Reasons To Take Separate Vacations

Marriage doesn't mean you own each other and have no individual identities. It's that personal identity that gets some attention when you take separate vacations. Here are some reasons why married couples find that separate vacations can be a good option:

  • To experience something new that doesn't interest your partner.
  • To visit a locale that your mate doesn't want to visit.
  • To have a reunion with old friends or family members. 
  • To continue an old tradition of meeting with family or friends every few years.
  • To take a trip with one of your children for a specific reason.
  • To have some time alone.
  • To take advantage of vacation time if your job requires you to take it at a specific time or else you lose the vacation time (even if your partner can't be off at the same period of time).
  • To learn a new skill.

Things To Consider and Discuss

Separate vacations can rejuvenate both of you if you communicate and resolve your concerns and fully discuss your plans with each other.

  • Don't assume that your spouse doesn't want to visit a specific location or try a new adventure.
  • If your spouse is opposed to separate vacations, find out why. Is there a lack of trust, concern about caring for your children alone, jealousy, a fear of being lonely, a feeling of resentment in being left out, or an attitude that married couples have to share everything?
  • If you have children at home, make sure that you are both comfortable with your childcare plans. Some families use the time that the children are away at camp or spending time with their grandparents for separate vacations.
  • Be honest about safety concerns when traveling alone and establish a plan for keeping in touch, such as having a planned time to call, text, or email each day.
  • Discuss the financial costs of the separate vacations. Will you each pay for your own vacation out of your own account, or will the funds come out of a joint account?
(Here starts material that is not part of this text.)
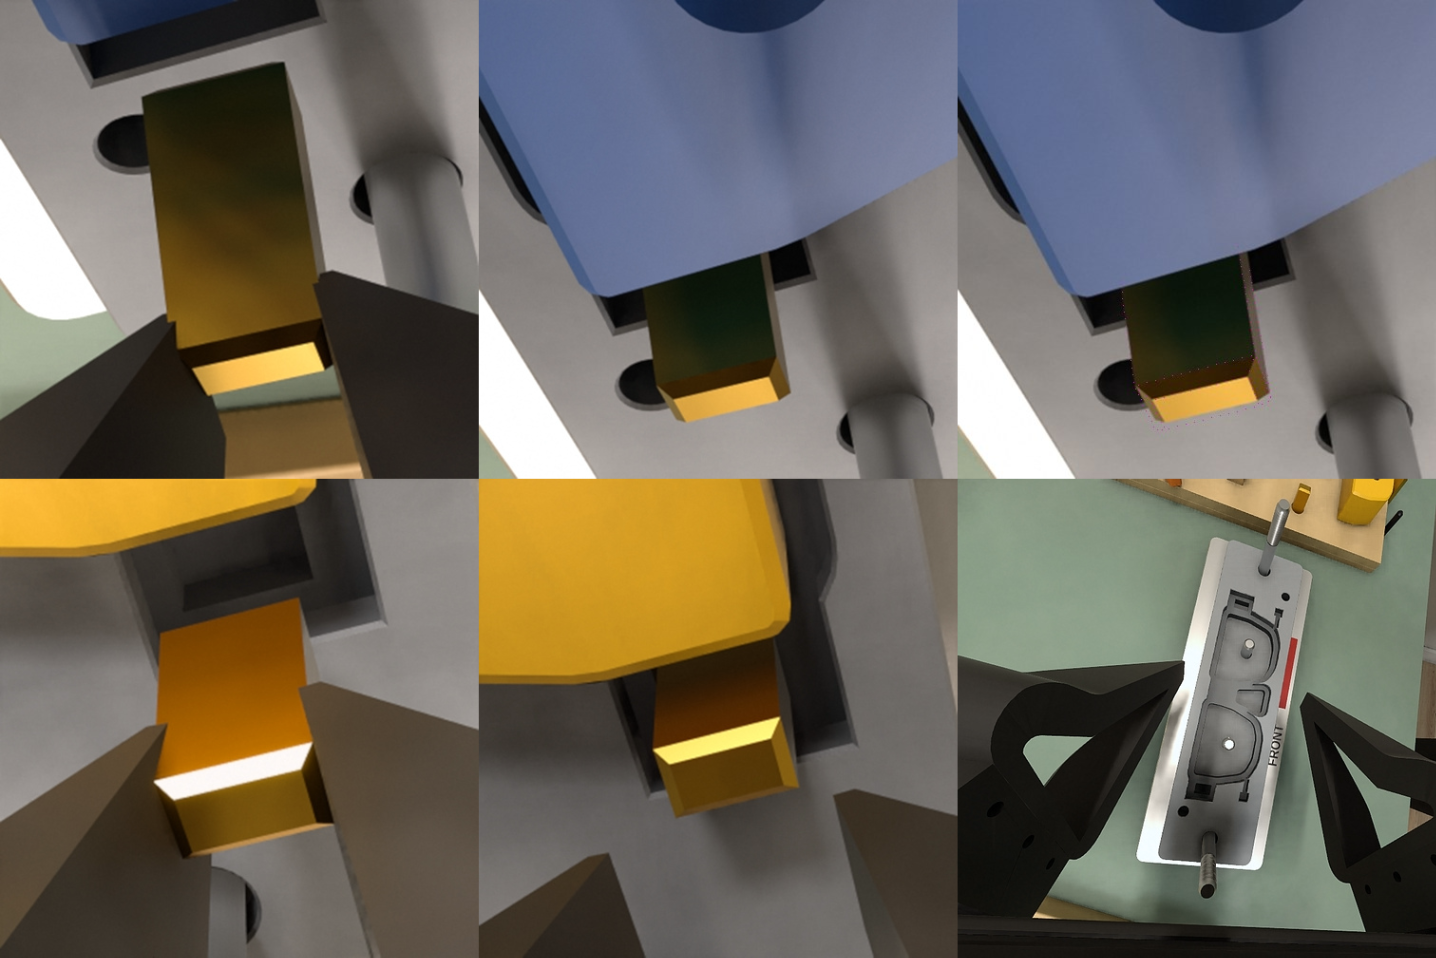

Do you think the cost of your vacations should be equal?
  • Be specific about what type of separate vacation you want and why.
  • Separate vacations should not take the place of shared vacations with each other. It is important that you save both time and money for both.

What the Experts Say

There is significant hesitation among some couples to even bring up this idea, and because of that, experts in relationships and marriage have weighed in on separate vacations over the years.

Psychologist Ruth A. Peters said on in 2006 that separate vacations can be growth experiences but that the motivation is key to whether it's really a good idea.

Think about it, how boring would it be to marry someone with identical interests, careers, and friends?
Marriage often leads to a larger understanding of the world, more people in our lives, and a more mature and realistic take on how relationships work. If we married our clone, there would be little room for growth. ... When the relationship is intact, occasional separate vacations can add a terrific dimension to your marriage. But if trouble is already brewing between partners, a separate vacation may do more harm than good. Consider your true motivation for the vacation, the stability of your finances and relationship, ages of your children, and willingness to compromise. If this all checks out—enjoy and make some memories.

In the book Role-Sharing Marriage, authors Audrey D. Smith and William J. Reid commented on the question as well. "Almost invariably both spouses reported that these separate vacations, which frequently were only weekends or a few days in length, worked out well for both," they wrote. "This was true whether both partners took separate trips at the same time or whether one stayed at home. They enjoyed the time apart, missed each other, and were glad to be back together again when the trip was over."